Removing the quilt, she helps me sit up before stroking my hair and cheeks as though she’s checking for injuries. “Remember your favorite game, hide-and-seek?”

“Huh?” I rub my eyes, confused.

A sudden crash from somewhere in the house causes her to jump and squeeze her eyes shut briefly.

She inhales a shaky breath and looks at me. “Do you remember?”

I’m tired, and Mom makes no sense. “I remember.”

“Good,” she replies with a weak smile as she palms my cheeks. “This will be just like that time.” Unclipping her heart-shaped necklace from around her throat, she fastens it around my neck. Tears gather on her lashes, so she quickly wipes them away before rising to her feet and pulling me to mine. We cross the room to the closet, and she guides me inside, crouching down. “No matter what you see or hear, you don’t come out, understand? You don’t make a sound. No matter how frightened you are.”

“You’re scaring me, Mommy.” My heart hammers as my bottom lip begins to wobble. I’ve never seen her this pale before. Where’s Daddy?

She cups my cheeks, and her firm touch both soothes and frightens me.

“I know you’re scared, but you have to be a big boy for me. Can you do that? You need to be brave, okay? Hide in here and don’t make a single sound.”

“Mommy?”

“Promise me that you’ll hide in here.”

“I promise…”

Heavy footsteps thunder on the stairs as deep, scary voices filter through the walls. Mom slaps a hand over her mouth and whimpers, but then she seems to shake herself off.

She quickly pulls me in for a hug before closing the closet doors, and I shrink back into the shadows.

“Remember to stay quiet. Don’t let them hear you,” Mom whispers seconds before the bedroom door flings open.

Three men enter, dragging my broken and beaten father by his arms. I surge forward to peer through the slats.

“Oh, looky what we have here. Did you think you could hide from us?” one of the men says to my mom, cracking his knuckles while the others toss my groaning father to the floor. Mom backs away and picks up a pair of hair scissors on the dresser.

“What are you going to do with those, sweetheart?” Chuckling, the man tightens his grip on his gleaming knife.

“Stay away from me,” Mom bites out.

A fourth man enters the room, wearing a three-piece suit and shiny black shoes. Something about him makes my fear skyrocket. Shadows cling to him as if he’s Lucifer himself, and I can’t keep my teeth from chattering.

His cold, cruel eyes darken even further when he spots my mom.

Removing a pair of black latex gloves from his pockets, he snaps them on and says to the other men, “Make Mr. Delacroix watch, but don’t kill his wife. Not yet. She’s my offering for the night.”

“It’ll be my pleasure, Mr. van der Meer,” the man with the knife replies as he leers at Mom.

The bad men prop my dad up against the wall. He can barely keep his head upright. His right eye is swollen shut, and blood is trickling from his broken nose.

When the man comes for my mom, she lashes out with the scissors, but she’s no match for his strength. He drags her over to the bed and tears at her clothes.

The urge to run out there and tell him to leave her alone overwhelms me, but I stay hidden because I’m scared. Besides, I promised Mom I would hide and not make a noise.

When the screaming starts, I shrink back into the shadows and slide down against the wall with my hands over my ears.
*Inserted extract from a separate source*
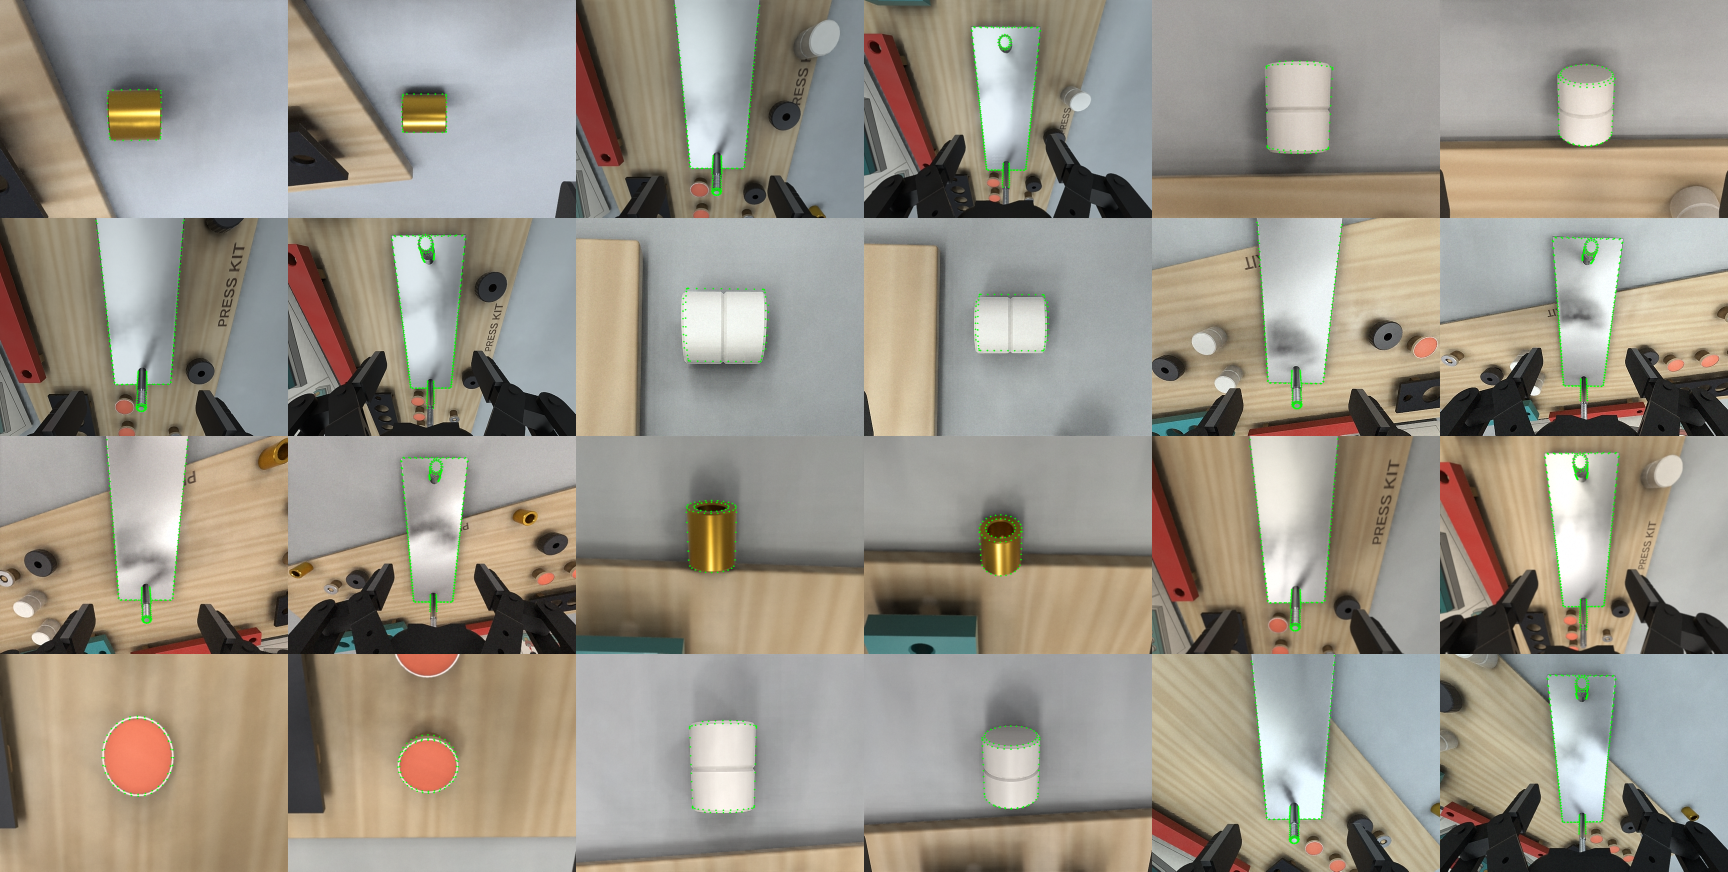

I wake with a start, drenched in sweat, my heart hammering hard enough to make me briefly worry about an impending heart attack. These nightmares are happening nightly now. I can’t shake them.

Rubbing my eyes, I dig my fingers into my eyeballs. Not that it helps when the last remaining reason behind these recurrent nightmares is sleeping in the other wing.

Restless, I throw off the quilt and swing my legs over the side of the bed. I should kill her. Get it over with. Silence these voices once and for all.

With my elbows on my thighs, I drag my hands down my face. Sweat clings to my bare back. I didn’t shave this morning, which isn’t like me. When life is normal—and I don’t have a firecracker living under my roof, making her presence known with her trail of destruction—I live according to a strict schedule. Some say I have OCD. Me? I like to feel in control.

Control over my surroundings and others. But then my new wife barged into my life like a typhoon and turned my home and routine upside down.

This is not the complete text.